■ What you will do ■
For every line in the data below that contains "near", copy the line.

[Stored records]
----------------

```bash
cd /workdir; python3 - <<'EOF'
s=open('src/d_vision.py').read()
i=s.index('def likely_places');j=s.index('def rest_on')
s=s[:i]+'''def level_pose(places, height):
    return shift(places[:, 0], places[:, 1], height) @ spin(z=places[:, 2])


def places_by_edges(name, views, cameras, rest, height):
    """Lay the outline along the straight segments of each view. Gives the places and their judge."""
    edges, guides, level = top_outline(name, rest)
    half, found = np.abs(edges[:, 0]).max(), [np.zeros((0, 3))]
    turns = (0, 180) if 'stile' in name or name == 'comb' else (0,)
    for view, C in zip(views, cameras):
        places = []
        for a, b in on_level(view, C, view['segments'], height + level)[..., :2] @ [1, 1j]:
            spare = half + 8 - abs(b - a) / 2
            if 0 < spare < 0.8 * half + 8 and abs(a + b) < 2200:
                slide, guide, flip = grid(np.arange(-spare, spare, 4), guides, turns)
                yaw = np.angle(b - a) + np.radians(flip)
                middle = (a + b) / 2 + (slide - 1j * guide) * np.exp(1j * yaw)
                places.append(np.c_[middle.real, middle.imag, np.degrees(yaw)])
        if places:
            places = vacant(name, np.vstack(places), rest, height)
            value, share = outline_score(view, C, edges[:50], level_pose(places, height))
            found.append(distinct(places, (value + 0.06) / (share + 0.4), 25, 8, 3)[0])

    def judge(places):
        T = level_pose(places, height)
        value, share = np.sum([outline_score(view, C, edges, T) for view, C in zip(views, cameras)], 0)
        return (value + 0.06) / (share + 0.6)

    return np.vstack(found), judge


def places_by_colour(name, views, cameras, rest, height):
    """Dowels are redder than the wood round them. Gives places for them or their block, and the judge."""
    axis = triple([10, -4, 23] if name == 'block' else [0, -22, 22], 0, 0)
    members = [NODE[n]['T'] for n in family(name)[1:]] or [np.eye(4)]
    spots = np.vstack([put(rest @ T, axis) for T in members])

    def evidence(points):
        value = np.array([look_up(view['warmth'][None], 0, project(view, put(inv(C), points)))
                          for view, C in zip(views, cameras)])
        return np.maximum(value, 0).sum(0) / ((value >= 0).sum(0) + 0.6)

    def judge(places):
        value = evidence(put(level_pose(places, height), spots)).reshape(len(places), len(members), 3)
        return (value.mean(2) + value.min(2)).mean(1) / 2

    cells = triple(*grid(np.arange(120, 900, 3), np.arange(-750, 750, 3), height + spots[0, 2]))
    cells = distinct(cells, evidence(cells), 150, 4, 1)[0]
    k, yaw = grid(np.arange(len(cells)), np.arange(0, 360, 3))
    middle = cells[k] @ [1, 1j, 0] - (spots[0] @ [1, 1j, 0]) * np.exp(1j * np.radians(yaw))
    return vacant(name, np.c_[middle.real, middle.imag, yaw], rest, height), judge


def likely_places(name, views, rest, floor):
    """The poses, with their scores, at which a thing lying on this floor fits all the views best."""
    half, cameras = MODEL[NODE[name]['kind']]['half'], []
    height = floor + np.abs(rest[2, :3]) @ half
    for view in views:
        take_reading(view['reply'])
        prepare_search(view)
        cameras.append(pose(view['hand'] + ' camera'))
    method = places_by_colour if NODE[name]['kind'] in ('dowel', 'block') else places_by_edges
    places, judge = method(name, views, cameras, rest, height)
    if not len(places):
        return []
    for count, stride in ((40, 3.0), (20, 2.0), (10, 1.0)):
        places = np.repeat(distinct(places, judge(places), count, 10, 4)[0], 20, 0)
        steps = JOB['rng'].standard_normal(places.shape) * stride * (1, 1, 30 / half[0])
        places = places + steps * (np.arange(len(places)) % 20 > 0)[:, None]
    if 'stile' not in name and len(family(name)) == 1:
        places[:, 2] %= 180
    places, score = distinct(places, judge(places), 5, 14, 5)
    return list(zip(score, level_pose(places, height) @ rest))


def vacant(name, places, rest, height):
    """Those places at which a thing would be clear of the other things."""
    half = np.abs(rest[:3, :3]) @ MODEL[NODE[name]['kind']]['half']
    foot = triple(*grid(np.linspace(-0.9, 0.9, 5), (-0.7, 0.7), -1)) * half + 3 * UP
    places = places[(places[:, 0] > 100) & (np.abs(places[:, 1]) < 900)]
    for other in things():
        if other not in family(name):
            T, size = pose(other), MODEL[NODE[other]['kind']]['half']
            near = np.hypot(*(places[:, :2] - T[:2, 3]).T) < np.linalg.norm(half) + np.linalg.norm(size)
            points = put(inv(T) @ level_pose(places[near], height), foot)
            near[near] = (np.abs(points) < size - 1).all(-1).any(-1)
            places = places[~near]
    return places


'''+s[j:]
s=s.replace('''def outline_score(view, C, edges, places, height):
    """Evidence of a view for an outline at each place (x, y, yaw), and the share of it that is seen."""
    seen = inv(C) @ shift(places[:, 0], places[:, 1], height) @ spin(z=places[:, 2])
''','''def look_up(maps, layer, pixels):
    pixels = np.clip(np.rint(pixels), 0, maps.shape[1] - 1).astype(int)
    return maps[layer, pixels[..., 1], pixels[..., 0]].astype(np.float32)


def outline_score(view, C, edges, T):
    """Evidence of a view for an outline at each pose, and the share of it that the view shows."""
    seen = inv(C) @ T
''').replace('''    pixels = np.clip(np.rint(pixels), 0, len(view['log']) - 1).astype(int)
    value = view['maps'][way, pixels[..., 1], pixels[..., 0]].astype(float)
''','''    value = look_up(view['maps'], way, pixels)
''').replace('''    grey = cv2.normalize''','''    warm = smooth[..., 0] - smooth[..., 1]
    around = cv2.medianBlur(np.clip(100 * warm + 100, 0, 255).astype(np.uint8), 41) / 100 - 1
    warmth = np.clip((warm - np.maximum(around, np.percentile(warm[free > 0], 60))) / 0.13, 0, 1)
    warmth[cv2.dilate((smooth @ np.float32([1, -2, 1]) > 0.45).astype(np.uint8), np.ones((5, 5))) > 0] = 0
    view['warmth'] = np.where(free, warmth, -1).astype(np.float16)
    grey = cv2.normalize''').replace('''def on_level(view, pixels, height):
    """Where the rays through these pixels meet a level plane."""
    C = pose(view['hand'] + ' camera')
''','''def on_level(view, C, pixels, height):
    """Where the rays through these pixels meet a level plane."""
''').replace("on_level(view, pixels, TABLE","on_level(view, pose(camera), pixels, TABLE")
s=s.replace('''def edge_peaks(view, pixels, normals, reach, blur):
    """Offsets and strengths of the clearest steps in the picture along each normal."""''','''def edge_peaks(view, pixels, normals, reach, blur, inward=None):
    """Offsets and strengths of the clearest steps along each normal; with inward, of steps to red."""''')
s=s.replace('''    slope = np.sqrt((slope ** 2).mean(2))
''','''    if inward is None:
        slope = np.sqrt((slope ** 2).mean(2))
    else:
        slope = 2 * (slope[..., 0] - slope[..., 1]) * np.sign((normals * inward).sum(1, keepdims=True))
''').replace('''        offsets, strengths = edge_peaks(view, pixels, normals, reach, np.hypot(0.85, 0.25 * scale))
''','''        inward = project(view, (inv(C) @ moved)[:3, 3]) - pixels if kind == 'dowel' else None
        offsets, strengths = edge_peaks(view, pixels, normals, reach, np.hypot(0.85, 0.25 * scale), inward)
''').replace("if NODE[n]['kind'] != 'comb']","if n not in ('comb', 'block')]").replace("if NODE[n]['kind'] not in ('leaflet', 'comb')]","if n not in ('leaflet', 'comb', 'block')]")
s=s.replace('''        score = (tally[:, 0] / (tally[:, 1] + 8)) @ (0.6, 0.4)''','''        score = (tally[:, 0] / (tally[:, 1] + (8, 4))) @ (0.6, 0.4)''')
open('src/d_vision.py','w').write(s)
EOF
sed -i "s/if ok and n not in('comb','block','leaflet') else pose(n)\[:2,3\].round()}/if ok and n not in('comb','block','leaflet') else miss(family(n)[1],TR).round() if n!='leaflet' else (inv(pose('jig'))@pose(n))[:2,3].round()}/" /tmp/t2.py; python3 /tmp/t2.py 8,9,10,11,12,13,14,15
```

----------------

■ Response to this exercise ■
            near = np.hypot(*(places[:, :2] - T[:2, 3]).T) < np.linalg.norm(half) + np.linalg.norm(size)
            points = put(inv(T) @ level_pose(places[near], height), foot)
            near[near] = (np.abs(points) < size - 1).all(-1).any(-1)
            places = places[~near]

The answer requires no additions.